Despite the imposition of sanctions by the U.S. and EU since March, Russia had not retaliated economically until imposing the August 7 import ban on meat, fish, vegetables and dairy products from the U.S., EU, Canada, Australia and Norway.  That move, coupled with an intensification in military posture, signaled a new aggressiveness by Russia.  While it is unclear whether that shift occurred because Moscow was feeling the effects of Western sanctions, the ripple effects on Western markets are beginning to show.

Some U.S. and EU food producers have been insulated from the Russian food ban, but that is mostly due to prior Russian import prohibitions.  For example, Russia’s February 2013 ban on U.S. beef imports has meant that U.S. cattle producers were already locked out of the Russian market. Similarly, Russia banned pork imports from the EU in January this year due to concerns about swine flu, so the new ban has had no effect on the status quo for EU pork producers.

However, the ban has been a shock to a number of other industries that relied on Russia as a core export market.  Exports of poultry and nuts from the U.S. to Russia each exceeded $100 million in 2013, and exports of fish and prepared foods were each in the tens of millions of U.S. Dollars. U.S. exports of fruit to Russia also exceeded $230 million last year. With Russian markets off limits for at least the next 12 months, U.S. food and agriculture producers in these industries are expecting to see their revenues slide.

In the EU, the situation is even more extreme due to closer economic ties with Russia. Russian-bound exports of fruits and vegetables exceeded $1 billion in 2013, as did exports of cheese. EU exports of milk products, butter, eggs and beef to Russia each exceeded $100 million. EU member states such as Latvia, Lithuania, Poland, Spain and Finland have had strong trade relationships with Russia and are likely to be the hardest hit.

EU Takes Countermeasures

EU officials have sought to offset the Russian food ban’s effects, including setting aside €125 million to compensate EU producers of perishable fruit and vegetable products. With fruit and vegetable exports to Russia exceeding $2.7 billion last year, EU producers began feeling the pinch almost immediately. In some cases, prices for those products have already fallen by 50 percent or more in Europe, and many of those products will be destroyed or simply left to rot in order to stave off oversupply. The Russian sanctions hit Europe at a bad time — many crops were ready to harvest and economic growth had already been lagging.

Although the Russian Government lifted a ban on imports of certain food products on August 20, it has had a varied impact on U.S. and EU producers.  For instance, even though lactose-free milk and dairy products were removed from the list of banned items, several EU countries have already experienced losses in the dairy market. EU Agriculture & Rural Development Commissioner Dacian Ciolos said: “In a number of Member States export earnings are being lost and new outlets need to be found”, adding that the dairy sector needed “time and help to adapt” to the restrictions.

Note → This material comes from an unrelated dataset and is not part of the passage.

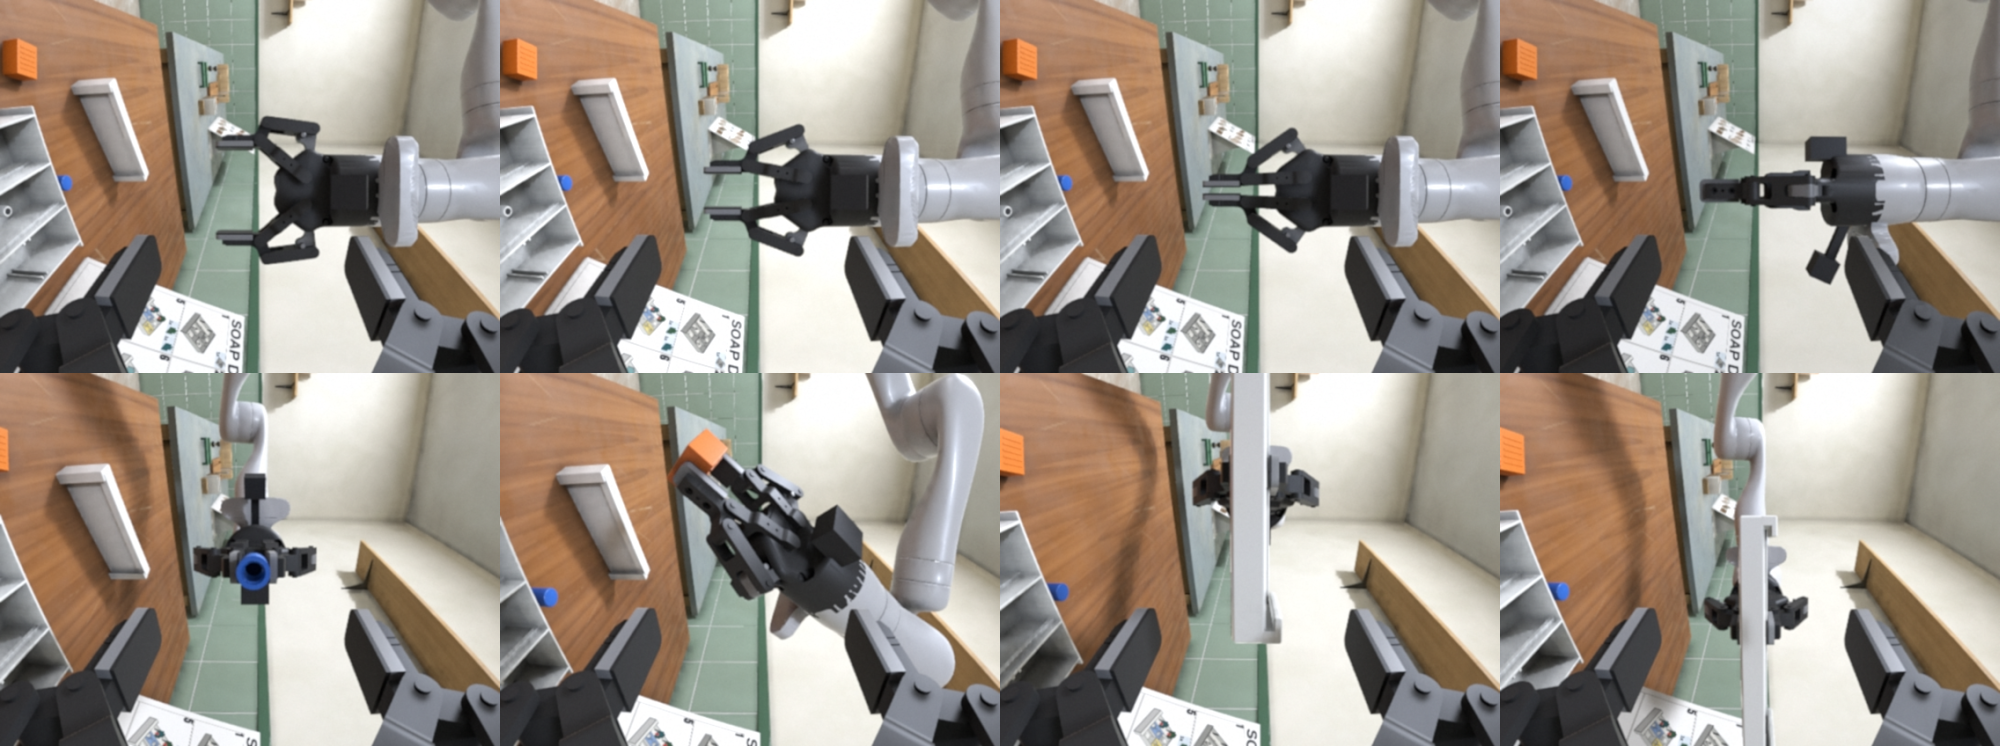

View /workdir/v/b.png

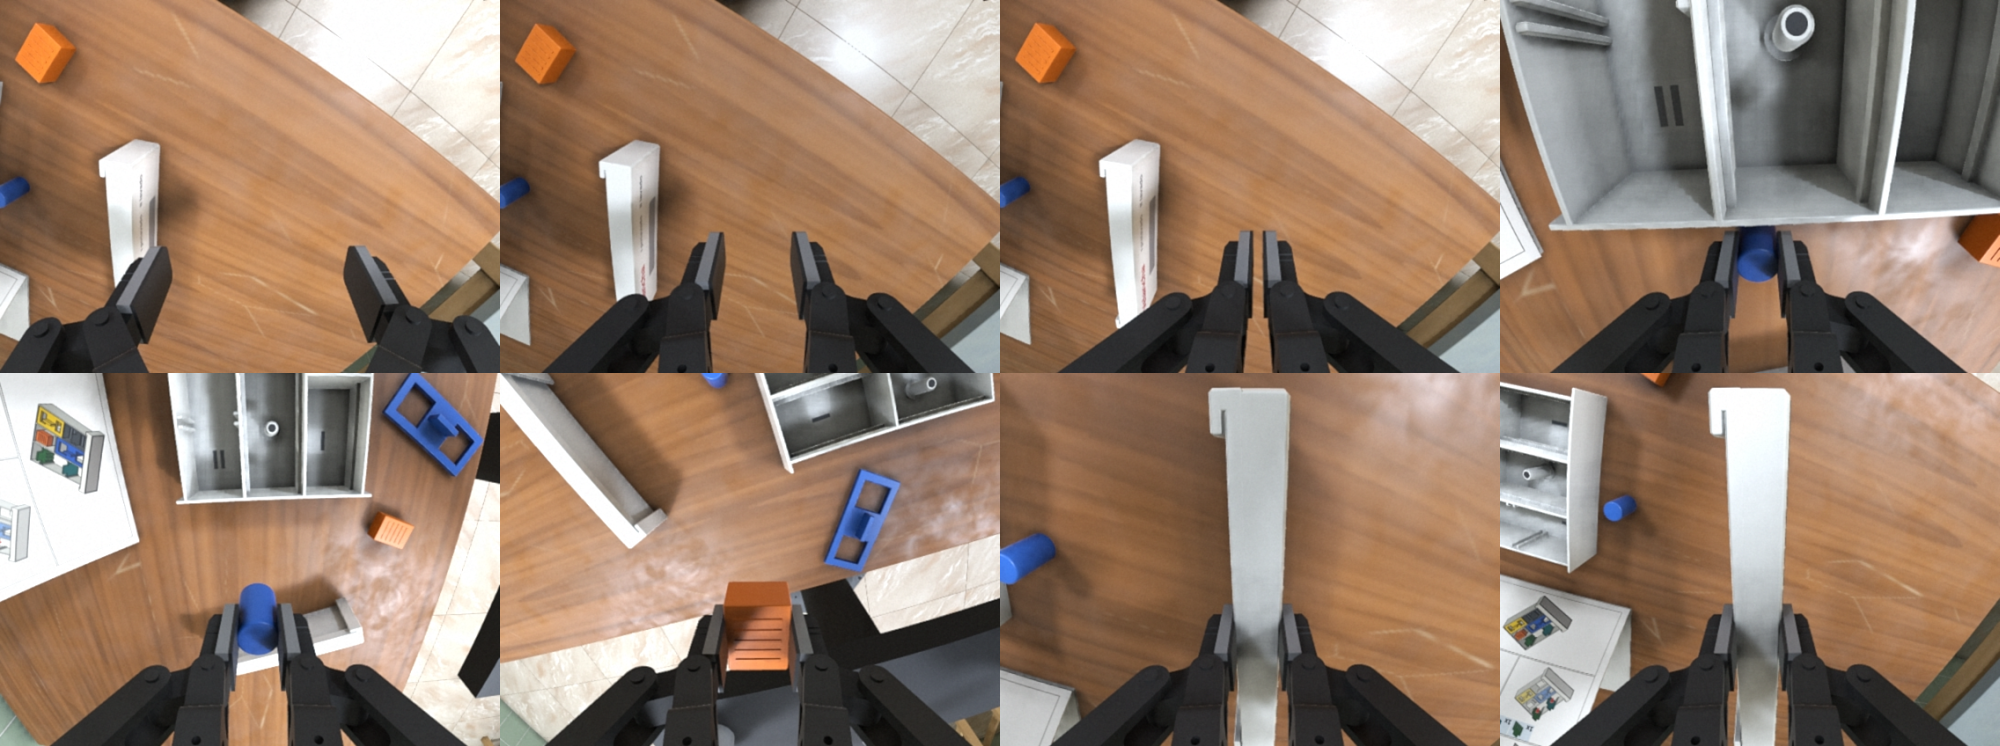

Given the sheer volume of EU dairy exports to Russia last year (€2.3 billion, including exports of cheese worth €1.0 billion), the European Commission agreed to help pay the storage costs for butter, skim milk powder and certain cheeses in order to mitigate the effect of the Russian sanctions.  On August 28, the Commission announced that it would cover daily costs of storing these specific products for three to seven months. The Commission has not yet specified the amount it is prepared to provide to prop up the dairy industry, but any proposed aid would first have to be approved by the EU member states.

The European Farmers Union, Copa-Cogeca, welcomed the initiative of the EU Commission but claimed that “the move does not go far enough”. Copa-Cogeca has asked the EU for additional support in order to balance the market and help farmers in specific sectors and regions.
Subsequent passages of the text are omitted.